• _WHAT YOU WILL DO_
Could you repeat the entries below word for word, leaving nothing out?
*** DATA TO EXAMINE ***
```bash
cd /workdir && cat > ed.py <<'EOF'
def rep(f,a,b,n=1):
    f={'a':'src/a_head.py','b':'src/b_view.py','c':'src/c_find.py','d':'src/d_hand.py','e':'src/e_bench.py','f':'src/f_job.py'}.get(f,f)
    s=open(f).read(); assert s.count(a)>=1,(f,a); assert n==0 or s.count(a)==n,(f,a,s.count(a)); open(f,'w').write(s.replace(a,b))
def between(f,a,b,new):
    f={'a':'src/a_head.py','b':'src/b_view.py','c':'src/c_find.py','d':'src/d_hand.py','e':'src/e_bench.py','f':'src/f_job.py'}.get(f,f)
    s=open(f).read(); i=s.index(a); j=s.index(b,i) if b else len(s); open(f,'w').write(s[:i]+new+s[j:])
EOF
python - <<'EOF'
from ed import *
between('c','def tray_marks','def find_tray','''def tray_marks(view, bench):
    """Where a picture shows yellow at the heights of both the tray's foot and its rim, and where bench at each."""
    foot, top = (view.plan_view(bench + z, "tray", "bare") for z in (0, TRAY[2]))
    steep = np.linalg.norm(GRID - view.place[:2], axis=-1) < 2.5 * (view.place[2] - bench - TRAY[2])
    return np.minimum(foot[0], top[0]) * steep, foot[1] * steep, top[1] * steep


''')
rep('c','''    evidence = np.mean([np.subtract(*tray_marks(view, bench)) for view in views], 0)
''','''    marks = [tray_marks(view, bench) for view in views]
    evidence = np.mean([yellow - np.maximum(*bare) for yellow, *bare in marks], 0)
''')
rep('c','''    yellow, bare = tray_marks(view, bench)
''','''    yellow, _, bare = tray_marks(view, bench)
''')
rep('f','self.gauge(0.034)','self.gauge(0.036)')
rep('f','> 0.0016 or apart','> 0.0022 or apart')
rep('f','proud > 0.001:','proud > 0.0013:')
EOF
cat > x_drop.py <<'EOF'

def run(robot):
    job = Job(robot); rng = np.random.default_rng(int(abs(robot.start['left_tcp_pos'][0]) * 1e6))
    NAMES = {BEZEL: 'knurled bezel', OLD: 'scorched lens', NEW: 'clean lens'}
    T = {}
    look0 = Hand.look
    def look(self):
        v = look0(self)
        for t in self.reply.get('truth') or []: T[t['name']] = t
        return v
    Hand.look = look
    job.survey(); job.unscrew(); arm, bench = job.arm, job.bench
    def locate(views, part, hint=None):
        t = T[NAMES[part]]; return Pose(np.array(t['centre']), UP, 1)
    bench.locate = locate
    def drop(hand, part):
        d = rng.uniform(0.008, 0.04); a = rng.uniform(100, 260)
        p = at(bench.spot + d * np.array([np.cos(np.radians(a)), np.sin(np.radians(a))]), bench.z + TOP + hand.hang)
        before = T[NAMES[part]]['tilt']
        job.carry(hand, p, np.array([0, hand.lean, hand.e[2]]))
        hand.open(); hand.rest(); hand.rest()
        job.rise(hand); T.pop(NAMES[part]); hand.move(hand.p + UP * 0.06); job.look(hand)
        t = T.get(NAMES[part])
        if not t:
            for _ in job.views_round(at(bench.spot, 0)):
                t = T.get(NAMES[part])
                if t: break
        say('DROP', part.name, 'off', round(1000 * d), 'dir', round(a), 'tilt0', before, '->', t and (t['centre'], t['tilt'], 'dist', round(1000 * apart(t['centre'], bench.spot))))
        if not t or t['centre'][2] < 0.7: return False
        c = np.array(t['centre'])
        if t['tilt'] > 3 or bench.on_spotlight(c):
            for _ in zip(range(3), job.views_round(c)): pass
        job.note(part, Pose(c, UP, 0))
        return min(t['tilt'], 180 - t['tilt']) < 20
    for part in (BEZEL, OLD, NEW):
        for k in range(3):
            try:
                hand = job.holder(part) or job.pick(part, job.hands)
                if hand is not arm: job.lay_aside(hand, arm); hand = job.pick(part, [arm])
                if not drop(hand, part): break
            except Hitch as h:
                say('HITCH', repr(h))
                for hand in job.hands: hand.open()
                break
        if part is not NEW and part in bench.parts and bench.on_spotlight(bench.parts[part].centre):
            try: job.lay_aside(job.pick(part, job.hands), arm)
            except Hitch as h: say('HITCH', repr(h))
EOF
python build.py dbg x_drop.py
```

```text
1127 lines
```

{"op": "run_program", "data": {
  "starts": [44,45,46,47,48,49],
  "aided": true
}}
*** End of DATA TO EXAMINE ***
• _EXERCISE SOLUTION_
```bash
cd /workdir && cat > ed.py <<'EOF'
def rep(f,a,b,n=1):
    f={'a':'src/a_head.py','b':'src/b_view.py','c':'src/c_find.py','d':'src/d_hand.py','e':'src/e_bench.py','f':'src/f_job.py'}.get(f,f)
    s=open(f).read(); assert s.count(a)>=1,(f,a); assert n==0 or s.count(a)==n,(f,a,s.count(a)); open(f,'w').write(s.replace(a,b))
def between(f,a,b,new):
    f={'a':'src/a_head.py','b':'src/b_view.py','c':'src/c_find.py','d':'src/d_hand.py','e':'src/e_bench.py','f':'src/f_job.py'}.get(f,f)
    s=open(f).read(); i=s.index(a); j=s.index(b,i) if b else len(s); open(f,'w').write(s[:i]+new+s[j:])
EOF
python - <<'EOF'
from ed import *
between('c','def tray_marks','def find_tray','''def tray_marks(view, bench):
    """Where a picture shows yellow at the heights of both the tray's foot and its rim, and where bench at each."""
    foot, top = (view.plan_view(bench + z, "tray", "bare") for z in (0, TRAY[2]))
    steep = np.linalg.norm(GRID - view.place[:2], axis=-1) < 2.5 * (view.place[2] - bench - TRAY[2])
    return np.minimum(foot[0], top[0]) * steep, foot[1] * steep, top[1] * steep


''')
rep('c','''    evidence = np.mean([np.subtract(*tray_marks(view, bench)) for view in views], 0)
''','''    marks = [tray_marks(view, bench) for view in views]
    evidence = np.mean([yellow - np.maximum(*bare) for yellow, *bare in marks], 0)
''')
rep('c','''    yellow, bare = tray_marks(view, bench)
''','''    yellow, _, bare = tray_marks(view, bench)
''')
rep('f','self.gauge(0.034)','self.gauge(0.036)')
rep('f','> 0.0016 or apart','> 0.0022 or apart')
rep('f','proud > 0.001:','proud > 0.0013:')
EOF
cat > x_drop.py <<'EOF'

def run(robot):
    job = Job(robot); rng = np.random.default_rng(int(abs(robot.start['left_tcp_pos'][0]) * 1e6))
    NAMES = {BEZEL: 'knurled bezel', OLD: 'scorched lens', NEW: 'clean lens'}
    T = {}
    look0 = Hand.look
    def look(self):
        v = look0(self)
        for t in self.reply.get('truth') or []: T[t['name']] = t
        return v
    Hand.look = look
    job.survey(); job.unscrew(); arm, bench = job.arm, job.bench
    def locate(views, part, hint=None):
        t = T[NAMES[part]]; return Pose(np.array(t['centre']), UP, 1)
    bench.locate = locate
    def drop(hand, part):
        d = rng.uniform(0.008, 0.04); a = rng.uniform(100, 260)
        p = at(bench.spot + d * np.array([np.cos(np.radians(a)), np.sin(np.radians(a))]), bench.z + TOP + hand.hang)
        before = T[NAMES[part]]['tilt']
        job.carry(hand, p, np.array([0, hand.lean, hand.e[2]]))
        hand.open(); hand.rest(); hand.rest()
        job.rise(hand); T.pop(NAMES[part]); hand.move(hand.p + UP * 0.06); job.look(hand)
        t = T.get(NAMES[part])
        if not t:
            for _ in job.views_round(at(bench.spot, 0)):
                t = T.get(NAMES[part])
                if t: break
        say('DROP', part.name, 'off', round(1000 * d), 'dir', round(a), 'tilt0', before, '->', t and (t['centre'], t['tilt'], 'dist', round(1000 * apart(t['centre'], bench.spot))))
        if not t or t['centre'][2] < 0.7: return False
        c = np.array(t['centre'])
        if t['tilt'] > 3 or bench.on_spotlight(c):
            for _ in zip(range(3), job.views_round(c)): pass
        job.note(part, Pose(c, UP, 0))
        return min(t['tilt'], 180 - t['tilt']) < 20
    for part in (BEZEL, OLD, NEW):
        for k in range(3):
            try:
                hand = job.holder(part) or job.pick(part, job.hands)
                if hand is not arm: job.lay_aside(hand, arm); hand = job.pick(part, [arm])
                if not drop(hand, part): break
            except Hitch as h:
                say('HITCH', repr(h))
                for hand in job.hands: hand.open()
                break
        if part is not NEW and part in bench.parts and bench.on_spotlight(bench.parts[part].centre):
            try: job.lay_aside(job.pick(part, job.hands), arm)
            except Hitch as h: say('HITCH', repr(h))
EOF
python build.py dbg x_drop.py
```

```text
1127 lines
```

{"op": "run_program", "data": {
  "starts": [44,45,46,47,48,49],
  "aided": true
}}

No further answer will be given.